Pero, un crimen es un crimen, un acto en extremo violento, que quita la vida;
esta acción supone una desvalorización pavorosa de la vida, así como un
desprecio espantoso por la vida, a tal punto que sobre la vida se colocan
mitos, imaginarios, ideales, razones mayúsculas, entre ellas la razón de Estado. Esta desvalorización
solo es posible cuando se da un desconocimiento descomunal de la vida, cuando
se supone que la vida no vale nada o su valor es ínfimo cuando se la compara
con ideales. Los ideales son eso
ideales, ideas, productos de la razón abstracta; la misma que no podría
desenvolverse si no hay vida. Hay pues una distorsión perversa en esta
apreciación, que solo puede darse bajo la hegemonía de la ideología, la máquina abstracta de la fetichización. Es decir, solo
puede darse en el círculo vicioso de la
ideología. La ideología se
considera no solo como la verdad,
sino que se cree la esencia de la existencia misma, como si la existencia y la vida no fueran posibles sin esta esencia, que vendría a ser el
sumun mismo de todo.
El fantasma gobierna el mundo y la fantasía dice la verdad
del mundo. Entonces, se le otorga al fantasma la potestad de decidir sobre la
vida y la muerte. Se convierte al fantasma
en el monarca, que tiene estos atributos drásticos. La fantasía, es decir, el imaginario
fantástico, que tiene como protagonista de esta narrativa trágica al fantasma, se emite en la formación discursiva ultimatista, ¡o
todo o nada! Reclama la entrega absoluta, exige obediencia, además de
complicidad en los crímenes. El fin
justifica los medios, sobre todo los relativos a la violencia. Esta formación enunciativa, la que reclama
sacrificios, también la que efectúa sacrificios, la que sacrifica, como cuando
se sacrificaba a seres vivos para calmar a los dioses, es la que legitima los crímenes como costos
dramáticos para alcanzar los fines
perseguidos. En este laberinto imaginario delirante, que se ilusiona con la guerra mitológica entre dioses o entre
demonios y ángeles anteriores a la creación, entre personajes cósmicos que
representan la lucha del bien contra
el mal, se develan los sueños de
grandeza, cuando precisamente se cometen los actos más deleznables, los
crímenes. Este laberinto imaginario
se sostiene en el laberinto fáctico y
grotesco, el laberinto de la muerte.
Nada más elocuente e
ilustrativo para descifrar estas profundas contradicciones inherentes a las estructuras del sujeto que contrastarlas
con los eventos dramáticos donde concurre la matanza política. Los personajes
involucrados en los hechos sobresalen por sus espeluznantes actuaciones,
atiborradas de despliegues de lo grotesco.

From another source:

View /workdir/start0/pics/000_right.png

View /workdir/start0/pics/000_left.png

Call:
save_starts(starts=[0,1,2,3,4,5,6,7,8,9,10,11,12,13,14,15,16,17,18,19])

En sus bocas la palabra revolución se
pervierte, se banaliza a tal punto que se vacía completamente de toda
significación romántica, llegando a convertirse en el significado sórdido del terror, del terrorismo de Estado. Lo
insólito es que haya “intelectuales progresistas” que emplean la palabra revolución para explicar la emergencia a
la que se vio obligado un “gobierno revolucionario”. Se entiende que gobiernos
parecidos o afines se coliguen para justificarse mutuamente; lo que no se
entiende es que los pueblos del mundo queden asombrados e inhibidos ante
semejante despliegue de la violencia estatal. Atinan a la denuncia, mejorando,
al apoyo a las movilizaciones indignadas, pero se queda ahí y la vida cotidiana continua como si la vida misma no fuese amenazada por
gobiernos absolutistas. Asombra que los intelectuales críticos, también
indignados, se atengan a hacer declaraciones denunciativas e interpelativas;
pero, todo se queda ahí, las monstruosidades han sido señaladas y los monstruos
culpabilizados. La consciencia crítica puede quedar tranquila.
Después de cometidos
los crímenes de lesa humanidad nadie puede quedar tranquilo, pues los crímenes
se cometen contra la misma humanidad,
contra toda la humanidad; es como
decirle a la humanidad que no vale
nada, que lo que importa es la razón de
Estado. Que se pueden pisotear y asesinar a los cuerpos humanos impunemente;
todo por la razón de Estado, por la verdad del poder. Por más esfuerzos que haga la propaganda política, lo que se
hace, cuando se despliegue la violencia, no es más que la manifestación de la grotesca banalidad a la que ha sido reducida la sociedad. Lo evidente es que
estos gobernantes y sus huestes, sus máquinas
de poder, no son lo que emulan, lo que dicen ser, para investir sus actos
atroces con la comedia de la política, no son sino asesinos.
Otra pregunta es:
¿Quiénes son estos personajes que se invisten de héroes para cometer crímenes? ¿Quién
es aquél que reclama haberse convertido en la mano de Dios para castigar a los
infieles? ¿Quién es aquél que reclama encarnar el espíritu de la “revolución” para castigar a los
“contra-revolucionarios”, a los conspiradores y saboteadores de la “revolución”?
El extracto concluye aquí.